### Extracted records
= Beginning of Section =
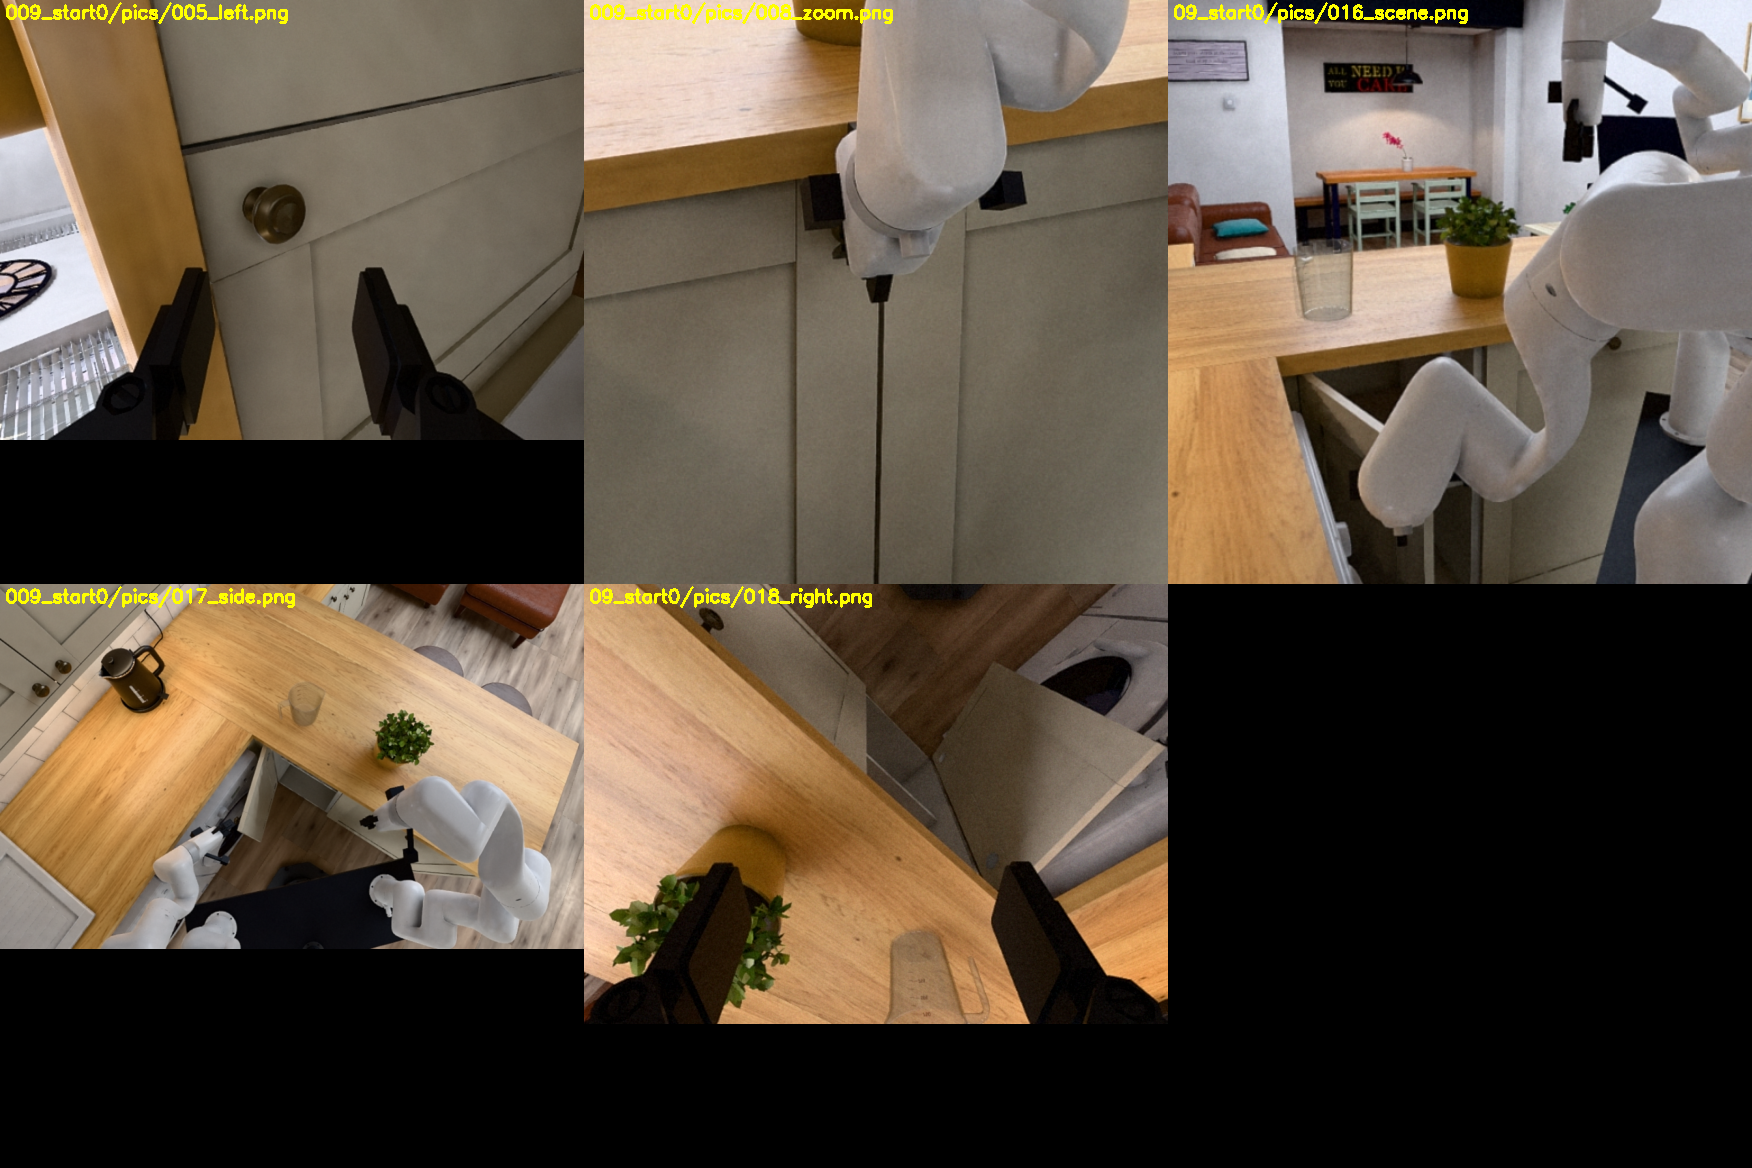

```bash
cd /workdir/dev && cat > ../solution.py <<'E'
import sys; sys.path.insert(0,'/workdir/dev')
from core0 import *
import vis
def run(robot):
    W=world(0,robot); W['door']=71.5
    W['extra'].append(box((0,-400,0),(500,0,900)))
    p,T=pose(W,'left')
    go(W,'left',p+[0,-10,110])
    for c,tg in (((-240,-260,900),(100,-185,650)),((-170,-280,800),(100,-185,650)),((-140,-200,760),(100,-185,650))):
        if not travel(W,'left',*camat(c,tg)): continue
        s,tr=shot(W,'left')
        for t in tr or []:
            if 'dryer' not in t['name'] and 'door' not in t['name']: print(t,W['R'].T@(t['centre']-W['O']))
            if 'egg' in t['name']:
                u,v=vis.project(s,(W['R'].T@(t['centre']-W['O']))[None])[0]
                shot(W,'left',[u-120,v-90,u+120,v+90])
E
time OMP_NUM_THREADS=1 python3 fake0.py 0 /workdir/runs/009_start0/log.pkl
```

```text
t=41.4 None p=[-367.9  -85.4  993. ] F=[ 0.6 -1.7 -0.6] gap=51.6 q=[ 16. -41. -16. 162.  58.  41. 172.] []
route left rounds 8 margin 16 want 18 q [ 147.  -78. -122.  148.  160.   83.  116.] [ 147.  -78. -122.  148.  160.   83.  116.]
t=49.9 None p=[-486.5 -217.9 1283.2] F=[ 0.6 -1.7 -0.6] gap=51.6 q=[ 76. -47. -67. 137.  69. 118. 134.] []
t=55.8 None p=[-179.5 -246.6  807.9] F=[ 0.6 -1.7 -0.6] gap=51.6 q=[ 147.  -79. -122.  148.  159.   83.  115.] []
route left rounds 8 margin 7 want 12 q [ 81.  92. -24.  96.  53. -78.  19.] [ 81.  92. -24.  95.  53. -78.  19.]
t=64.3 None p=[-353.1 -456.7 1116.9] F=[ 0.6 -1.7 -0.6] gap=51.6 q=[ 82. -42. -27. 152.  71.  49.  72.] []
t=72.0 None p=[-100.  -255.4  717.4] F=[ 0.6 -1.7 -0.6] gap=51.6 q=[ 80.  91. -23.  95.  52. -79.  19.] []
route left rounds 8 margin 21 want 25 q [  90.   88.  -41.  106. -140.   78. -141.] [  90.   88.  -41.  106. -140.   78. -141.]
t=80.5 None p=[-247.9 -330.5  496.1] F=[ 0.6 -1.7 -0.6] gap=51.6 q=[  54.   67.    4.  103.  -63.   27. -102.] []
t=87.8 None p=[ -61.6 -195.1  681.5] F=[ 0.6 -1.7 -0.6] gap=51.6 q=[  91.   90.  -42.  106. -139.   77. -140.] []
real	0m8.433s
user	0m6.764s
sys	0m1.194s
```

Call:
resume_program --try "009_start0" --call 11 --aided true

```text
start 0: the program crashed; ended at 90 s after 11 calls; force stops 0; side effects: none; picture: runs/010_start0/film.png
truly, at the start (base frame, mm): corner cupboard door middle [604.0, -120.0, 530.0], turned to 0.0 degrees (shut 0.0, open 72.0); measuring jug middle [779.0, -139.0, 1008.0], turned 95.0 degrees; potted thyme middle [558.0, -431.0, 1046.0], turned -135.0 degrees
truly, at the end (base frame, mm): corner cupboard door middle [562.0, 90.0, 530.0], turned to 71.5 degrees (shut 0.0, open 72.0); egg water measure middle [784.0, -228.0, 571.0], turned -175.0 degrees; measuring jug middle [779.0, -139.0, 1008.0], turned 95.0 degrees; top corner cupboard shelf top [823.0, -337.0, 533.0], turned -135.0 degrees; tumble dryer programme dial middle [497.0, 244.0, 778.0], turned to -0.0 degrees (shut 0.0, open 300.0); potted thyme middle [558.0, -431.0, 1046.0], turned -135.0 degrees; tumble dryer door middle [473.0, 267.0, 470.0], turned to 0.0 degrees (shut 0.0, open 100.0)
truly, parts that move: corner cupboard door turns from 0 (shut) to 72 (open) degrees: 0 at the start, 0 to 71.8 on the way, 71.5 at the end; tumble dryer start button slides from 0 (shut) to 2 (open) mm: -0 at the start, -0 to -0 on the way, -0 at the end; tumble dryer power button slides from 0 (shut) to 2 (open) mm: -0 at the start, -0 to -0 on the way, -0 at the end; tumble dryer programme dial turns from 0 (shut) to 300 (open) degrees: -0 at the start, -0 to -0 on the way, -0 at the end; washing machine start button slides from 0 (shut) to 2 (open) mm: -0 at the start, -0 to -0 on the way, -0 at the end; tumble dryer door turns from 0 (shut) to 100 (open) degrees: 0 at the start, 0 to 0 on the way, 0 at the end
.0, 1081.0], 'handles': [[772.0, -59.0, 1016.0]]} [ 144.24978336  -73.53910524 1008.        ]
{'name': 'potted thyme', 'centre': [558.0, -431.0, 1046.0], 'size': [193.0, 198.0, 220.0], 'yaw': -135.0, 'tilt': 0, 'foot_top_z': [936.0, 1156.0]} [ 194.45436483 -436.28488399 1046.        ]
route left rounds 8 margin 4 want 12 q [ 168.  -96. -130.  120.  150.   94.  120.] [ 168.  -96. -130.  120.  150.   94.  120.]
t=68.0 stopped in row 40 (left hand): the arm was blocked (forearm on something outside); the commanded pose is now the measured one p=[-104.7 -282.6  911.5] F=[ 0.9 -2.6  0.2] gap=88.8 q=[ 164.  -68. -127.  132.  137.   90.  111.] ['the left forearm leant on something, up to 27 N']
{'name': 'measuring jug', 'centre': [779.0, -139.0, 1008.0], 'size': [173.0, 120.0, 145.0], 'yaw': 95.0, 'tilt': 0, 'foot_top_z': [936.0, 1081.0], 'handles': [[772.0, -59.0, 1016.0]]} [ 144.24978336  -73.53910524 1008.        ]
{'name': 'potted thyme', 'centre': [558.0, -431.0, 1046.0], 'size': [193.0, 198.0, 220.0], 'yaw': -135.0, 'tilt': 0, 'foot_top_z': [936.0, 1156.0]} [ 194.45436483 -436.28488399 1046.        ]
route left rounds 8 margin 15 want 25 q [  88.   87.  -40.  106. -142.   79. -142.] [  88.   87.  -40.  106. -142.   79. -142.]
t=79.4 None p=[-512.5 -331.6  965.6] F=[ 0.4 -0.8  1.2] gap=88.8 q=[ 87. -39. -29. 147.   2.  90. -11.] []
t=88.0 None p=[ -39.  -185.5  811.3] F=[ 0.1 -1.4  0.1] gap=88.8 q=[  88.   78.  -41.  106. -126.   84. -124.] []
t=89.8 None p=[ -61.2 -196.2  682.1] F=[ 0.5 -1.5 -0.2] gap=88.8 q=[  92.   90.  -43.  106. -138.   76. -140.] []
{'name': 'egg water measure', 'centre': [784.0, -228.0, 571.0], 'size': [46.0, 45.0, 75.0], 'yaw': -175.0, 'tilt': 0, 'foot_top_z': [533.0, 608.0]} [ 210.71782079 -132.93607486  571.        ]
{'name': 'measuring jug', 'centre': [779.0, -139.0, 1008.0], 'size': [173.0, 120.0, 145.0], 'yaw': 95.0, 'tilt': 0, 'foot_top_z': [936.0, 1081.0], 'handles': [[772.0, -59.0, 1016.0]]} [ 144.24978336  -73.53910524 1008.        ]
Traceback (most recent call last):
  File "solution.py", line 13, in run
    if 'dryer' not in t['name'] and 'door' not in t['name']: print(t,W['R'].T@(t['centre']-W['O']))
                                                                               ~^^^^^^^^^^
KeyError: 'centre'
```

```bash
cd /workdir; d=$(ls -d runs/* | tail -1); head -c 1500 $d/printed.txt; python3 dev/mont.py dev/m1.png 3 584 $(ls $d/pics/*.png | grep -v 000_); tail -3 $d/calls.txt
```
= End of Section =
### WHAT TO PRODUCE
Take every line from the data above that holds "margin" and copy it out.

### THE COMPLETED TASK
route left rounds 8 margin 16 want 18 q [ 147.  -78. -122.  148.  160.   83.  116.] [ 147.  -78. -122.  148.  160.   83.  116.]
route left rounds 8 margin 7 want 12 q [ 81.  92. -24.  96.  53. -78.  19.] [ 81.  92. -24.  95.  53. -78.  19.]
route left rounds 8 margin 21 want 25 q [  90.   88.  -41.  106. -140.   78. -141.] [  90.   88.  -41.  106. -140.   78. -141.]
route left rounds 8 margin 4 want 12 q [ 168.  -96. -130.  120.  150.   94.  120.] [ 168.  -96. -130.  120.  150.   94.  120.]
route left rounds 8 margin 15 want 25 q [  88.   87.  -40.  106. -142.   79. -142.] [  88.   87.  -40.  106. -142.   79. -142.]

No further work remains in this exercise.